Se i temi sono ancora molto attuali, sia pure con sfumature non sempre identiche, raccontati con un linguaggio molto contemporaneo, l’ambientazione non è però attualizzata, come chiaramente indica il telefono a muro nero al centro della scena. Siamo nella New Orleans fine anni ’40, quartiere povero, perché il sogno americano non è per tutti e certo non ha toccato i Kowalski, come fa notare Blanche appena entra in quella casa, che definisce subito molto modesta. Per lei, in fuga da una realtà ormai difficile e inaccettabile, è il capolinea, a cui l’ha portata il tram che si chiama Desiderio. E’ la casa di Stella e Stanley, ma nemmeno qui la realtà le sarà benevola.

Valeria Prina

spettacolinews.it - 18 febbraio 2022

Ci sono voluti due anni affinchè il Tram del maestro Pier Luigi Pizzi, con a bordo Mariangela D’Abbraccio e Daniele Pecci, fermasse al Teatro Quirino. Una chiamata carica d’attesa per un testo cardine della drammaturgia americana del secolo scorso, già portato in scena in Italia con allestimenti celeberrimi, come quelli di Visconti e De Capitani. Le luci accecanti del sogno americano, filtrate attraverso il velo del moralismo e dell’ipocrisia sociale più spietata e rapace, tornano ora in una rappresentazione profondamente fedele alle pagine di Tennessee Williams (nella traduzione storica di Masolino D’Amico), ma anche priva di una reale visione d’autore capace di caratterizzarla e imprimerla nella memoria.

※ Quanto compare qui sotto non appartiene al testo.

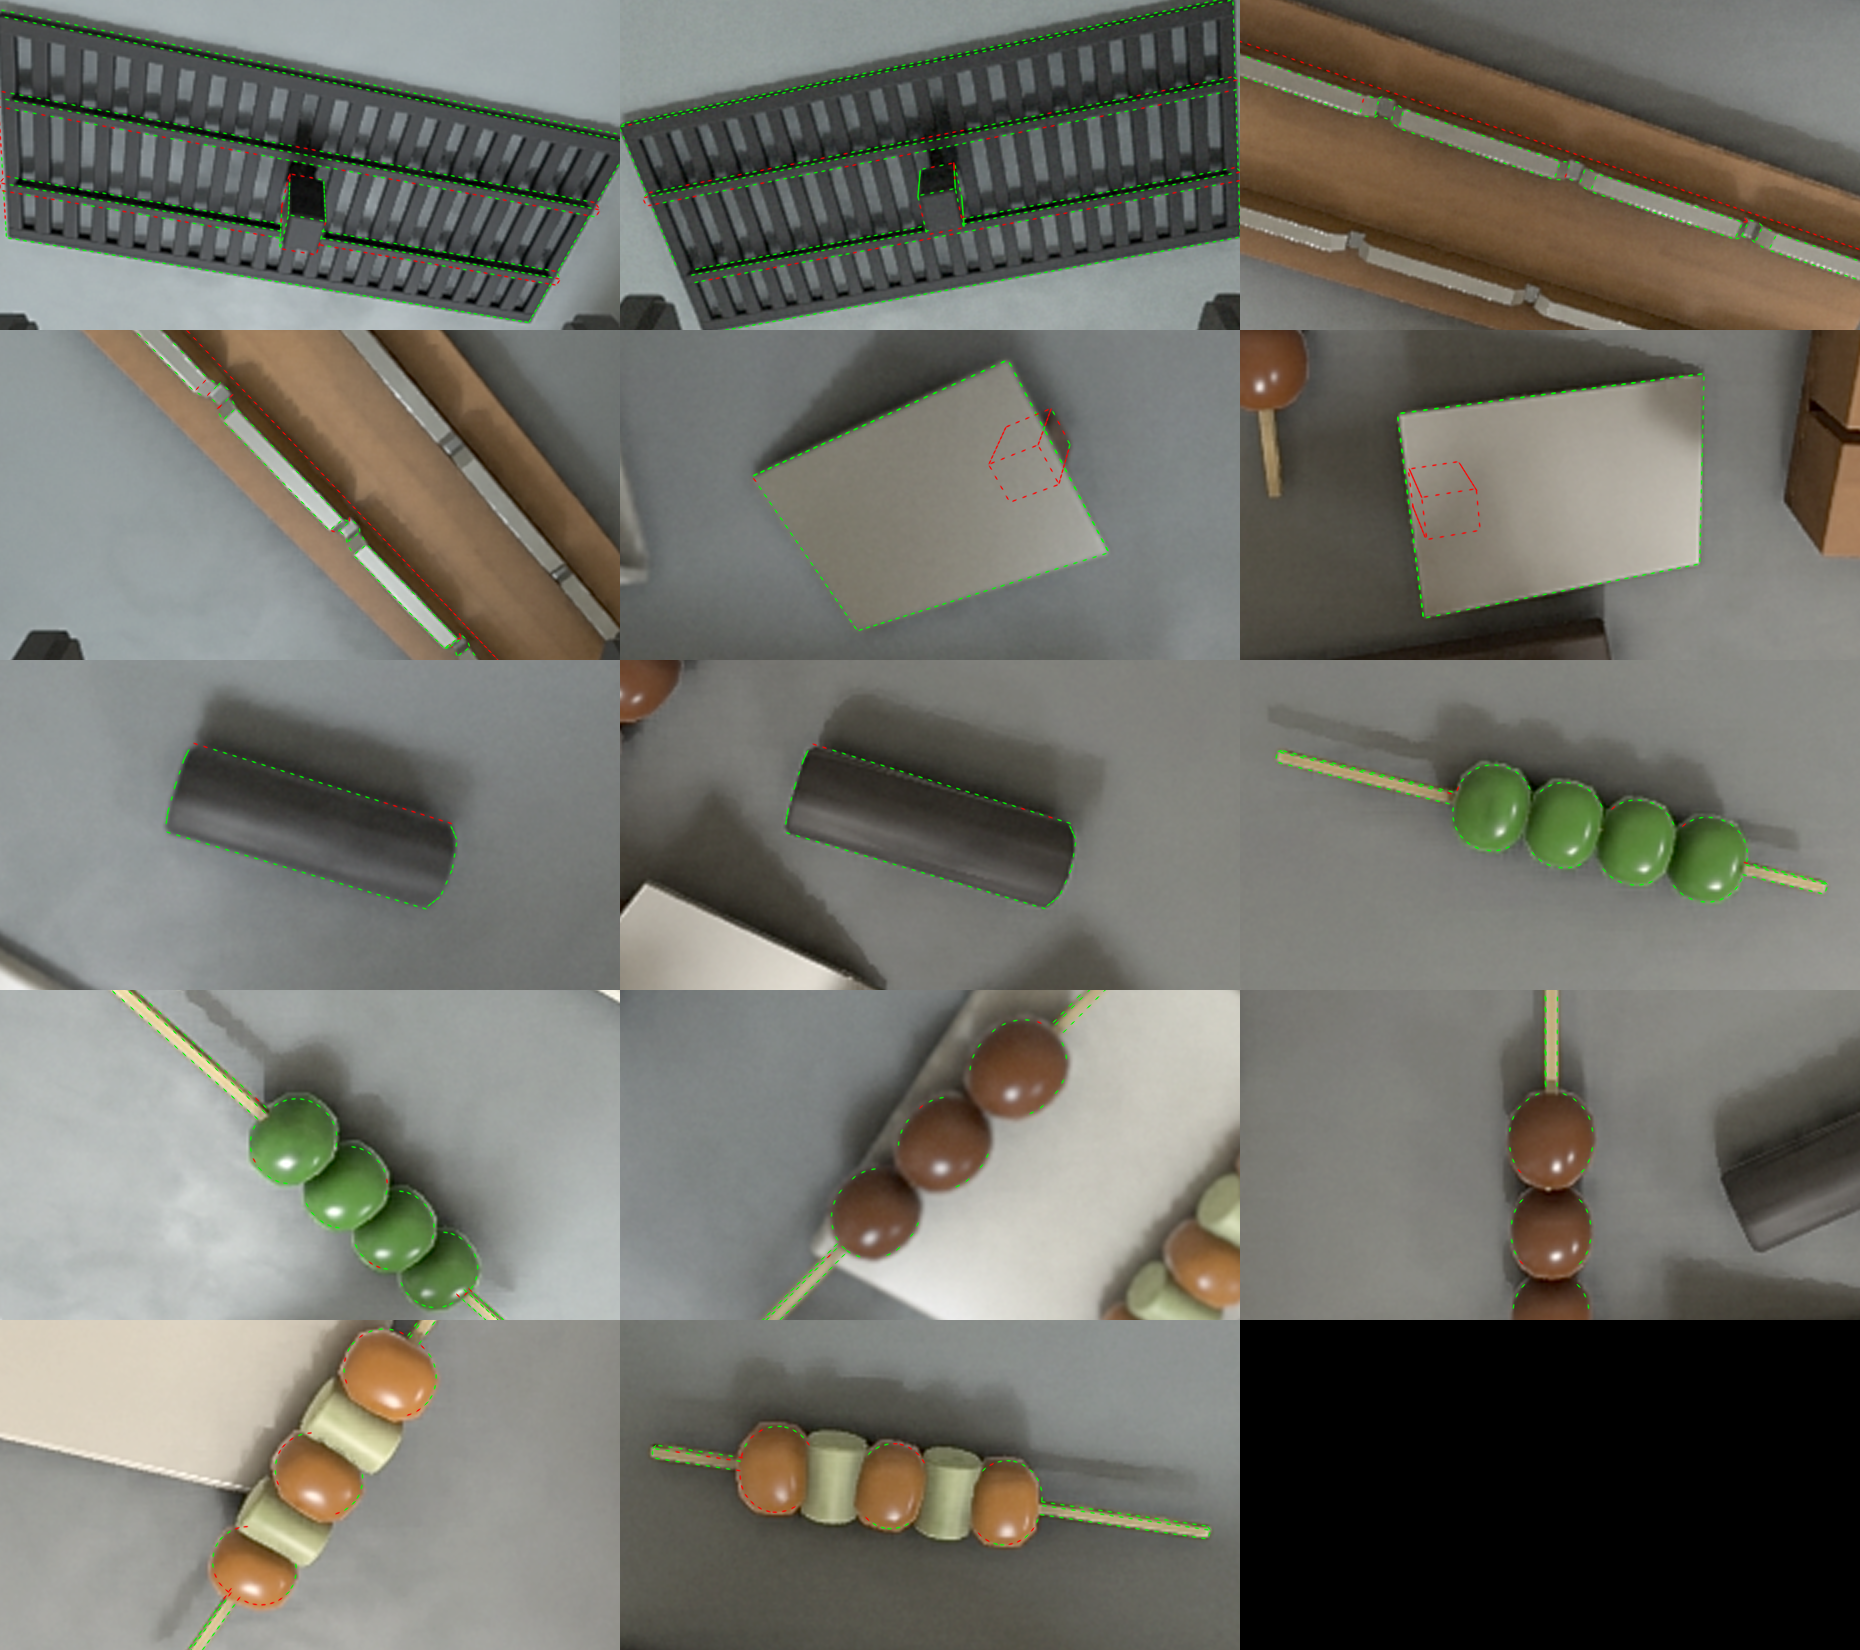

Inutile soffermarsi su una trama che è ormai leggenda, al centro del film omonimo, diretto da Elia Kazan e interpretato da Vivien Leigh e Marlon Brando, che è tra le vette più alte della storia del cinema. Le dinamiche trovano spazio in una scena monocromatica, una sorta di “bianco e nero a colori” che trasforma l’appartamento di Stella in una specie di antro ferino, un interno psichiatrico in cui tuffare il disagio di Blanche e la brutalità animalesca di Stanley: teoricamente una bella idea, che all’atto pratico si scontra con una generale mancanza di cura dell’apparato scenografico (la bellezza è sempre nei dettagli). Molto ben riusciti, invece, il taglio di luci e le musiche, elementi che si muovono in modo nervoso, quasi sincopato e metatestuale, chiaramente ispirati alla fotografia di Harry Stradling e al geniale score di Alex North per il film del ’51.

La regia di Pizzi sottolinea la componente più satirica del dramma, sacrificando e, forse, banalizzando la polemica verso l’idealismo americano e la forte valenza erotica di quel “desiderio” inespresso e inafferrabile. Gli interpreti si muovono in scena con assoluto professionismo. Teatro ben confezionato insomma, all’insegna di una tradizione d’alta scuola che, ogni tanto, cede il passo al desueto. Nulla che abbia impedito al pubblico romano di tributare all’intera squadra in campo un lungo, appassionato e sincero applauso finale.

Giuseppe D’Errico

Al Teatro Quirino debuttano Daniele Pecci e Mariangela D’Abbraccio nel classico di Tennessee Williams Un tram che si chiama desiderio: in scena dal 1º al 6 febbraio

La leggenda vuole che fosse proprio su un tram, su cui girovagava da studente, che il giovanissimo Tennessee Williams si facesse l’idea di un dramma che svelava il lato oscuro del sogno americano. Questa storia divenne il capolavoro di Williams, un testo amato, odiato, comunque conosciuto in tutto il mondo, una pietra miliare del teatro e del cinema che ancora oggi si continua a leggere e a vedere rappresentato con interesse ed emozione. Una storia in tre atti che alzava il velo sulla macchina oppressiva della famiglia, dell’anima ipocrita dei pregiudizi, la feroce stupidità delle paure morali. Il dramma, premio Pulitzer nel ’47, mette per la prima volta l’America allo specchio su cose come omosessualità, sesso, disagio mentale, famiglia come luogo non proprio raccomandabile, maschilismo, femminilità maltrattata, ipocrisia sociale. Col tempo è diventato veicolo di altre ragioni sociologiche e ideologiche.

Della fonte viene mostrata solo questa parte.